At this point, I have been awake for almost 100 hours and am being kept alive by a combination of Red Bull and fear. Somehow, I manage to check my bags, go through security and make it my gate.

As the boarding process starts, my phone rings. It’s my old roommate, K, and she’s got me on speaker. She and several of my favorite people in the whole world decided that I needed a good old-fashioned drunk dial, just because. I check the clock, and it’s just past noon in Michigan. God bless ‘em.

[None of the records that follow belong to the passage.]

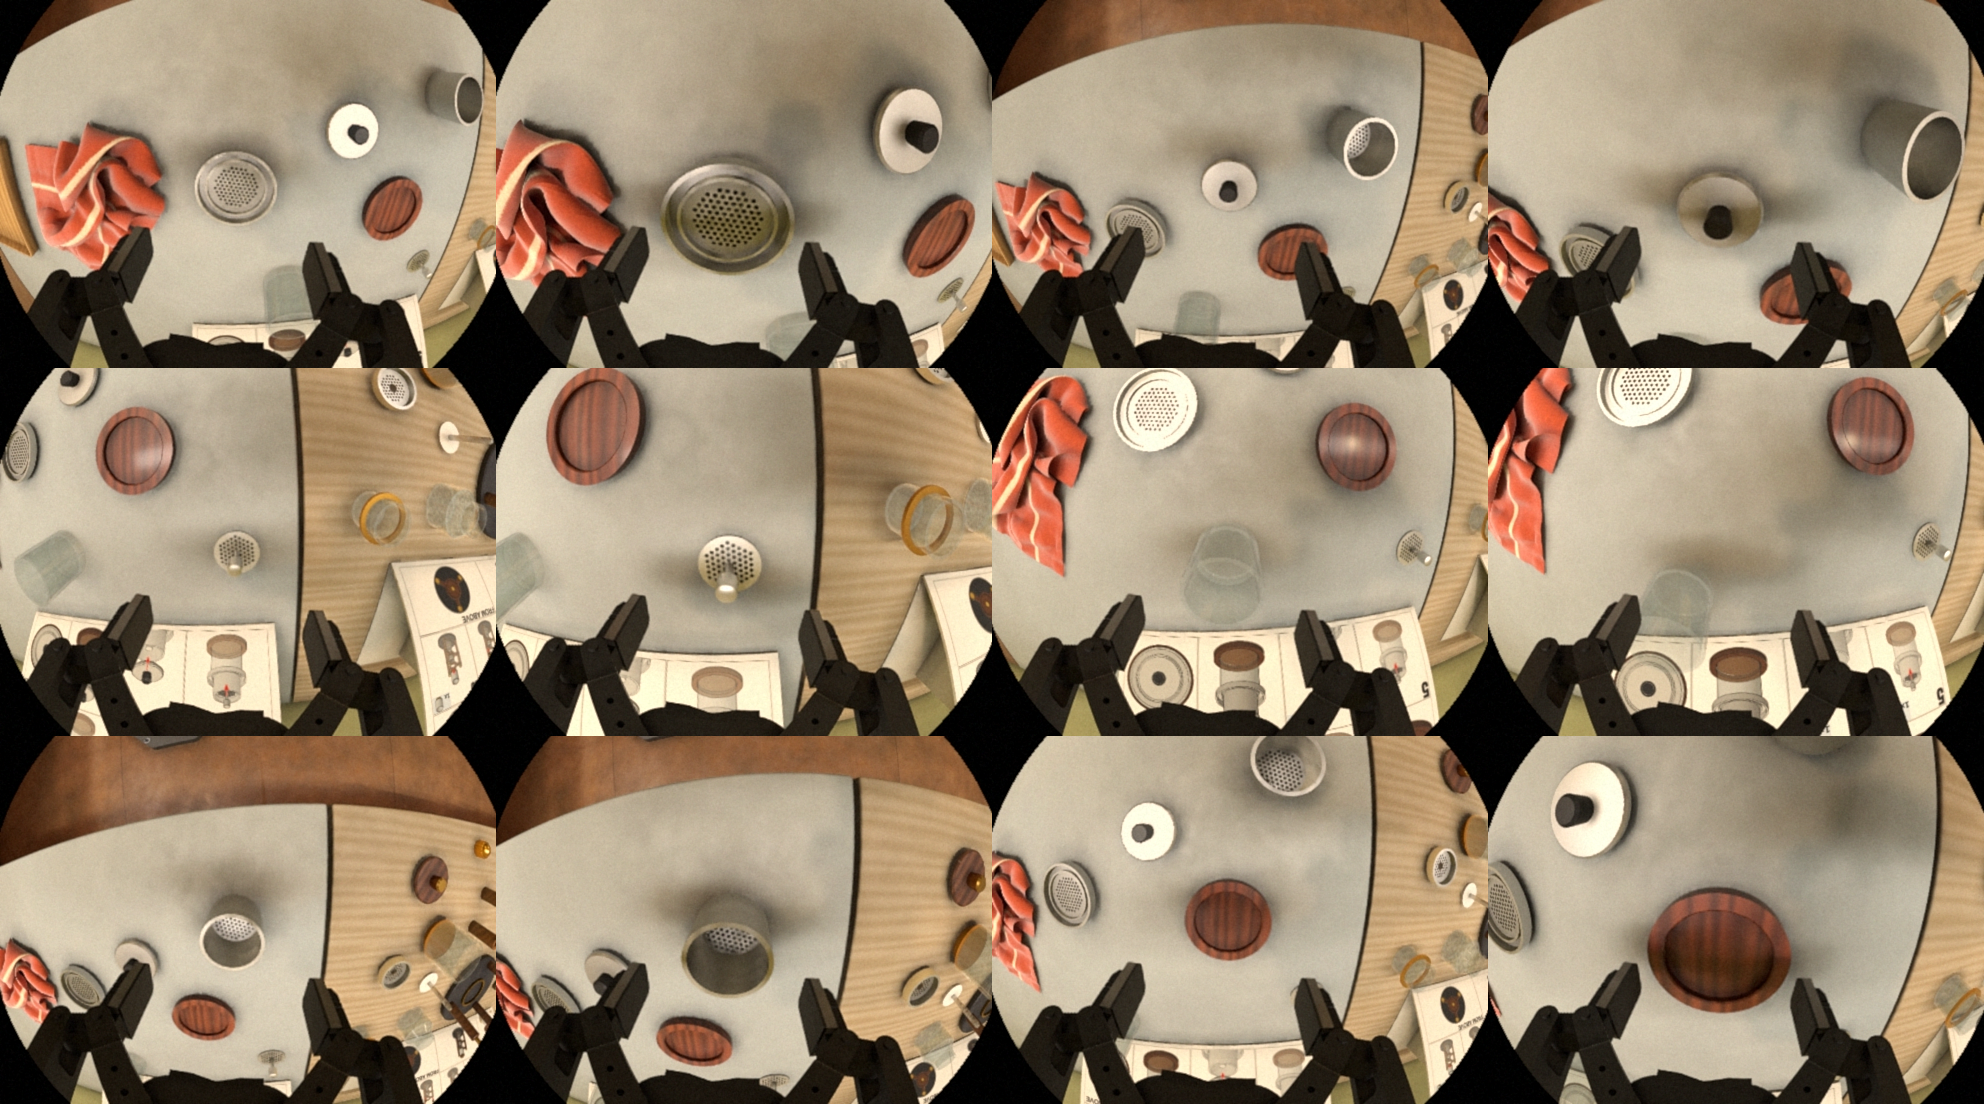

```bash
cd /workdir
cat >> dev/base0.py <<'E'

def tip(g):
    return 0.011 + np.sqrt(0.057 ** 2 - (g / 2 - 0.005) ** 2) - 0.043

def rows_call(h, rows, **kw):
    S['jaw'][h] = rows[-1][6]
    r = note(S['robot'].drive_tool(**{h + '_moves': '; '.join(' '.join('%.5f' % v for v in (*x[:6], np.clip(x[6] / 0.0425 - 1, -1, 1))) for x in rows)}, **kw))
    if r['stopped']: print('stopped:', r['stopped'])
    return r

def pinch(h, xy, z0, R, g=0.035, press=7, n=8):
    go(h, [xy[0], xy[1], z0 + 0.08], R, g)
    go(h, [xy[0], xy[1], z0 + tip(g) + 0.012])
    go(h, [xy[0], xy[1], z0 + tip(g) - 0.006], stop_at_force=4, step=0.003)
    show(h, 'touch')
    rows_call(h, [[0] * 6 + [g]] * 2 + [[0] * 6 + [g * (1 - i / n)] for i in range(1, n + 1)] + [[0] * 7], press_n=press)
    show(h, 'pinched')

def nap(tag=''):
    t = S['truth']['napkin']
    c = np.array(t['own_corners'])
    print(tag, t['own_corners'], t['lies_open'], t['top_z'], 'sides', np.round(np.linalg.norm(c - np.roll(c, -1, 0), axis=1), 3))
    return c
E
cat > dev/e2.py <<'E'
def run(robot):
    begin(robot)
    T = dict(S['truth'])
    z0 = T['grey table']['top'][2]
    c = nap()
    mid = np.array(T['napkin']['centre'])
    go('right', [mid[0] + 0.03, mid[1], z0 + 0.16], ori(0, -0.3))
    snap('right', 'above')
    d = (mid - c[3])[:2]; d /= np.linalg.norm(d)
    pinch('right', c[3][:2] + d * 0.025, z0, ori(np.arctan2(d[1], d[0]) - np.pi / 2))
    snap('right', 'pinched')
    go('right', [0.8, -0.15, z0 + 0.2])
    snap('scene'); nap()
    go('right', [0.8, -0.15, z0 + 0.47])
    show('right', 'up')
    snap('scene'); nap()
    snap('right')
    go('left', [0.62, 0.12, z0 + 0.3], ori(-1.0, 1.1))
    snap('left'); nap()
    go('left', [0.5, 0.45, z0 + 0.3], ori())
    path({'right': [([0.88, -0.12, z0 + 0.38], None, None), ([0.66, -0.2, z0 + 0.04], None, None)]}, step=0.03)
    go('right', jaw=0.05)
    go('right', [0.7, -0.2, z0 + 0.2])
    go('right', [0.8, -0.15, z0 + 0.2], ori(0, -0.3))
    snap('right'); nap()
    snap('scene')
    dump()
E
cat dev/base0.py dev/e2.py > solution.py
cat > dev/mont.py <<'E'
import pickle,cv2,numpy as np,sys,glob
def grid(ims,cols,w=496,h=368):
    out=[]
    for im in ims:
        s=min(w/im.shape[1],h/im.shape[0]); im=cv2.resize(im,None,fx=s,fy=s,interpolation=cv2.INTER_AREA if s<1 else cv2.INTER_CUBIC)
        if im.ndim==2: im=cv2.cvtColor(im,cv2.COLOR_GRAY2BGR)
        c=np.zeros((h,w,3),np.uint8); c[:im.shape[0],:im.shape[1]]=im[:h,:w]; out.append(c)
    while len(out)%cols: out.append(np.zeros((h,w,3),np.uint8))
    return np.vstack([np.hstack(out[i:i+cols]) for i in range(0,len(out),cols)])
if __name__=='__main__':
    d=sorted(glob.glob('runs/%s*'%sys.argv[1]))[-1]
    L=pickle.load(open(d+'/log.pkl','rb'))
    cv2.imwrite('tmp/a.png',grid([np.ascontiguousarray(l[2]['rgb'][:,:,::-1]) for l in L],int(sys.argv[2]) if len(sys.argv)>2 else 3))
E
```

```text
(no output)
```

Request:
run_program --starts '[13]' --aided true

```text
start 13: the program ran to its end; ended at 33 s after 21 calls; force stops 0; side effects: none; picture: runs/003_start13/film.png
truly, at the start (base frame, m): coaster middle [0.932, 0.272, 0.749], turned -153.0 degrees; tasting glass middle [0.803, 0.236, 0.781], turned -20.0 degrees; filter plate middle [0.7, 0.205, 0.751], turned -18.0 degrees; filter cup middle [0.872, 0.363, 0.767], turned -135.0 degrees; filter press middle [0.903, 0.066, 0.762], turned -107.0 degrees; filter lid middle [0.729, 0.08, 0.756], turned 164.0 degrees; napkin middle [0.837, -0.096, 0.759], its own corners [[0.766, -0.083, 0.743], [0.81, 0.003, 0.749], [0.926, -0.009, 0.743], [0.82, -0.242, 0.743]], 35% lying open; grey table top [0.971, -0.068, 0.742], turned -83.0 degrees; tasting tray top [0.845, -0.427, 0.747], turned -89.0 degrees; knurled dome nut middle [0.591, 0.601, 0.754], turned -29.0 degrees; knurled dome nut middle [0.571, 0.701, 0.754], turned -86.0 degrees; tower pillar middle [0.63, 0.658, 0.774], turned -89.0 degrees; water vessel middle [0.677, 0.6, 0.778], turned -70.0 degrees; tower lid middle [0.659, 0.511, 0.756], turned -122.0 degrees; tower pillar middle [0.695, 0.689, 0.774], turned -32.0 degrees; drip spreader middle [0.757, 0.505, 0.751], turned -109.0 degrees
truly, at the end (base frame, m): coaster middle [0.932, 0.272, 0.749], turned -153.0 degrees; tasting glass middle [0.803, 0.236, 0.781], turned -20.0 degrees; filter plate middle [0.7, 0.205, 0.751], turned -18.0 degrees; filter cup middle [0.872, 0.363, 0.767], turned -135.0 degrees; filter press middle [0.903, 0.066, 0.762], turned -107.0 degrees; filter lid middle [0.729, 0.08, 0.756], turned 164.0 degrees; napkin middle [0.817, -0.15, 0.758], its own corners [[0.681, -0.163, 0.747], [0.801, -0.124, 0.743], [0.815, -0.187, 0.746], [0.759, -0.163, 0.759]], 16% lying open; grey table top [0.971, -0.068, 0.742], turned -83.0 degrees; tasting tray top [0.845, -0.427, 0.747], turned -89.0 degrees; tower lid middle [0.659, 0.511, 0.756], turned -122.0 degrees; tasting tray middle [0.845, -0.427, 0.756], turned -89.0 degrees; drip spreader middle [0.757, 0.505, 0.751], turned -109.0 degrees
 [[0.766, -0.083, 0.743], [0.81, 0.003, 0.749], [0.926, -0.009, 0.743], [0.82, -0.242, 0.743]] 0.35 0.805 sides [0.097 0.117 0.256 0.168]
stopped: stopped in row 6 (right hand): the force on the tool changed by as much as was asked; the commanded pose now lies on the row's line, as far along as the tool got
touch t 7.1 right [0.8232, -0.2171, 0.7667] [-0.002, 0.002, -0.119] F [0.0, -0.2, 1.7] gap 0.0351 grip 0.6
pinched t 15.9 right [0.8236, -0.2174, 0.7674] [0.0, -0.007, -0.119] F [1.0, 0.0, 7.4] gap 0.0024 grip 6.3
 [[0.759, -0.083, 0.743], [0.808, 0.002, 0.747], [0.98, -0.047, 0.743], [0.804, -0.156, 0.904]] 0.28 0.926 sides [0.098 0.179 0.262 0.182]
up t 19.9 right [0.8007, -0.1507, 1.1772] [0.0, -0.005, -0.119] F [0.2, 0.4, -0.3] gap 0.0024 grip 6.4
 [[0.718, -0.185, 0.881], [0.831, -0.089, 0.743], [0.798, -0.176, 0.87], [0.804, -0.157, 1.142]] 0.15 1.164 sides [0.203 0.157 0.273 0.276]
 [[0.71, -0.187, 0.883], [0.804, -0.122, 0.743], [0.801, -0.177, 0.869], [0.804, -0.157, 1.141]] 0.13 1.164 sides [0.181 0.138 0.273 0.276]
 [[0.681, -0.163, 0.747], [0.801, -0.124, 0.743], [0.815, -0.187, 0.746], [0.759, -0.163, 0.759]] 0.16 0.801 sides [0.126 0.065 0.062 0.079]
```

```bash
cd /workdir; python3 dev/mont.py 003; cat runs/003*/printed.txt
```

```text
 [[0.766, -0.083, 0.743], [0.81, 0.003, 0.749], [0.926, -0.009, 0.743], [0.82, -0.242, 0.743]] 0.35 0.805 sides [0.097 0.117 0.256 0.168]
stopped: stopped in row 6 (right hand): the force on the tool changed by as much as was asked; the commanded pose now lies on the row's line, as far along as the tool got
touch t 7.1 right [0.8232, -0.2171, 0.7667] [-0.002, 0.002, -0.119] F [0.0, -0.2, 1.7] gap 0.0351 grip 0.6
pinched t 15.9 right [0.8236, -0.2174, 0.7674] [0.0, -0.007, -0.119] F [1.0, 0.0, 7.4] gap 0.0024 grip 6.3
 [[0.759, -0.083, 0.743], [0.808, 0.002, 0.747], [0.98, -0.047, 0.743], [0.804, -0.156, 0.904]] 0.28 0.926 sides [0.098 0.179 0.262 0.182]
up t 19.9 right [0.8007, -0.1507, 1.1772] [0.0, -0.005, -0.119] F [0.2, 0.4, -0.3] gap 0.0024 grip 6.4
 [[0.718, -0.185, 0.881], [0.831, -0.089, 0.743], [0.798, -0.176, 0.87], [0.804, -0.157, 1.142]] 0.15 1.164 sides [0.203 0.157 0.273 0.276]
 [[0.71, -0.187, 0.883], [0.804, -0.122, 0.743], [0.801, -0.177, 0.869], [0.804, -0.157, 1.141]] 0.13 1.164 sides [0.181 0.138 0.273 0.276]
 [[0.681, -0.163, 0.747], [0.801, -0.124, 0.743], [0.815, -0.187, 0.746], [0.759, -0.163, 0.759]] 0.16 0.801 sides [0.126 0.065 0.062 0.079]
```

These ladies are some of the great loves of my life. It has been more than a year since I’ve heard some of their voices and the sudden rush of emotion is overwhelming. It’s the kind of emotion that can only be described as:

<SHRIEKING AND CLAPPING AND HOPPING>

But the mental effort involved in restraining myself from shrieking and clapping and hopping saps the last few Red Bull fumes and my brain is now giving me the spinning wait cursor

It’s at this point that I realize that there’s no possible way for this call to end well. The fact that I did not shriek or clap or hop cuts through my friends’ buzz and they KNOW something is up. I try desperately to cut the call short because this is NOT the time or place (for any of us) to tell them about my mom. She’s close with all of them and they love her to pieces. My brain feels heavy inside my skull, and the damn spinning wait cursor is still there.

via hyperboleandahalf

NOW BOARDING ZONE TWO PASSENGERS FOR DETROIT. ZONE TWO PASSENGERS, WELCOME ABOARD.

Shit.

“Heeey…what was that? Wait, are you coming home?!”

Then, in what might be considered the worst act of party pooping in history, I take a page from my mom’s playbook. “uhhhhh…yeah, for a few weeks at least. My mom’s got cancer, and right now they’re running tests to see if it has spread.” I approach the lady scanning boarding passes. “Ok, gotta run! Love you guys! Byeeeeeee!”